Before his foray into luxury resort business, Ho Kwon Ping (Ho), the founder chairman of
Banyan Tree, was involved in his family business, the Singapore-based ‘Wah Chang Group’. As
many of his businesses like shoe manufacturing, retailing of electronic goods and others were
getting hit by low cost competitors from other Asian countries, Ho decided to venture into tropical
luxury resorts that were unique to certain South-East Asian countries like Thailand. He wanted to create
a brand for himself instead of being a distributor of other companies. So he founded Banyan Tree, the
luxury resort chain, in 1995. Starting with a solitary hotel resort in Thailand, Banyan Tree was the first to
introduce the concepts of pool villas and tropical spas to the world. Banyan Tree soon expanded into
a luxury-resort chain with its hotels, resorts, spas and retailing galleries in different places like Singapore,
Bangkok, Shanghai, Bangalore, Sydney and Seychelles.
Banyan Tree earned $114 mn in revenues in 2002 and was projected to earn $130 mn in 2003. With
its diversified services, Banyan Tree became the only Asian company among other world famous corporates
like Virgin, Harley-Davidson, Manchester United and others, to feature in the book Uncommon Practices.
Banyan Tree was also named the ‘Best Asia-Pacific Resort Hotel’ for the second time in the ‘Business
Traveller Asia-Pacific Awards.’ Ho said, “I believed that building a powerful brand was the prerequisite
to, rather than the reward for, success. Indeed, it was the key to our survival as a small company.”

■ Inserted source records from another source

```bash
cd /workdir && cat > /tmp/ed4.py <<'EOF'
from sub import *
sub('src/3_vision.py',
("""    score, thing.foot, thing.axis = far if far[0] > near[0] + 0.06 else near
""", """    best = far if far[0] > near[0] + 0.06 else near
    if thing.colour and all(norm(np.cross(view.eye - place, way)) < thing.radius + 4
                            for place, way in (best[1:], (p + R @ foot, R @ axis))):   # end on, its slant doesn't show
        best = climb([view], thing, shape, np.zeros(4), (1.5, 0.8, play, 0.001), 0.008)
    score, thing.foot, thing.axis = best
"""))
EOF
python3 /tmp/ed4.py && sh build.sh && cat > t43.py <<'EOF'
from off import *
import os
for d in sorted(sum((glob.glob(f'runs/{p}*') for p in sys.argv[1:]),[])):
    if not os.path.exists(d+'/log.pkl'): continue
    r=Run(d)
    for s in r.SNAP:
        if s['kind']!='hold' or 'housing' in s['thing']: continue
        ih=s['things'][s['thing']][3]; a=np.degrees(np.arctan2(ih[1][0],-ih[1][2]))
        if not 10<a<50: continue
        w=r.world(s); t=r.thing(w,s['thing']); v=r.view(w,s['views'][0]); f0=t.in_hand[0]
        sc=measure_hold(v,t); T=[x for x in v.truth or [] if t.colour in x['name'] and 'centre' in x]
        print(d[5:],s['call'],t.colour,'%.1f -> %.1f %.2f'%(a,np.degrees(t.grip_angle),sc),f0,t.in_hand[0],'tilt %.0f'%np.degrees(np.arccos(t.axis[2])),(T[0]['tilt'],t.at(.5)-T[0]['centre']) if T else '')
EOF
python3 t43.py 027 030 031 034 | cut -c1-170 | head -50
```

The Wah Chang Group was into the distribution of European, Japanese and Korean consumer
electronic goods in several Asian countries. The trade relationships with the manufacturers were
unpredictable. If the distributors could not meet their targets, the manufacturers would search for
alternatives and if the business was lucrative, the manufacturers used to take over the distribution
business. In the early 1990s, Ho set up a sports-shoe factory (under Wah Chang Group) that manufactured
made-to-order shoes in a joint venture with a Japanese partner in Thailand. Within a year, Ho was forcedto shut down the shop when a competitor from Indonesia started offering cheaper shoes to his
customers. Commenting on his Asian competitors, who were leveraging on their low costs, Ho said,
“I intuitively knew that the writing was on the wall, and not just for Thailand, nor even Indonesia.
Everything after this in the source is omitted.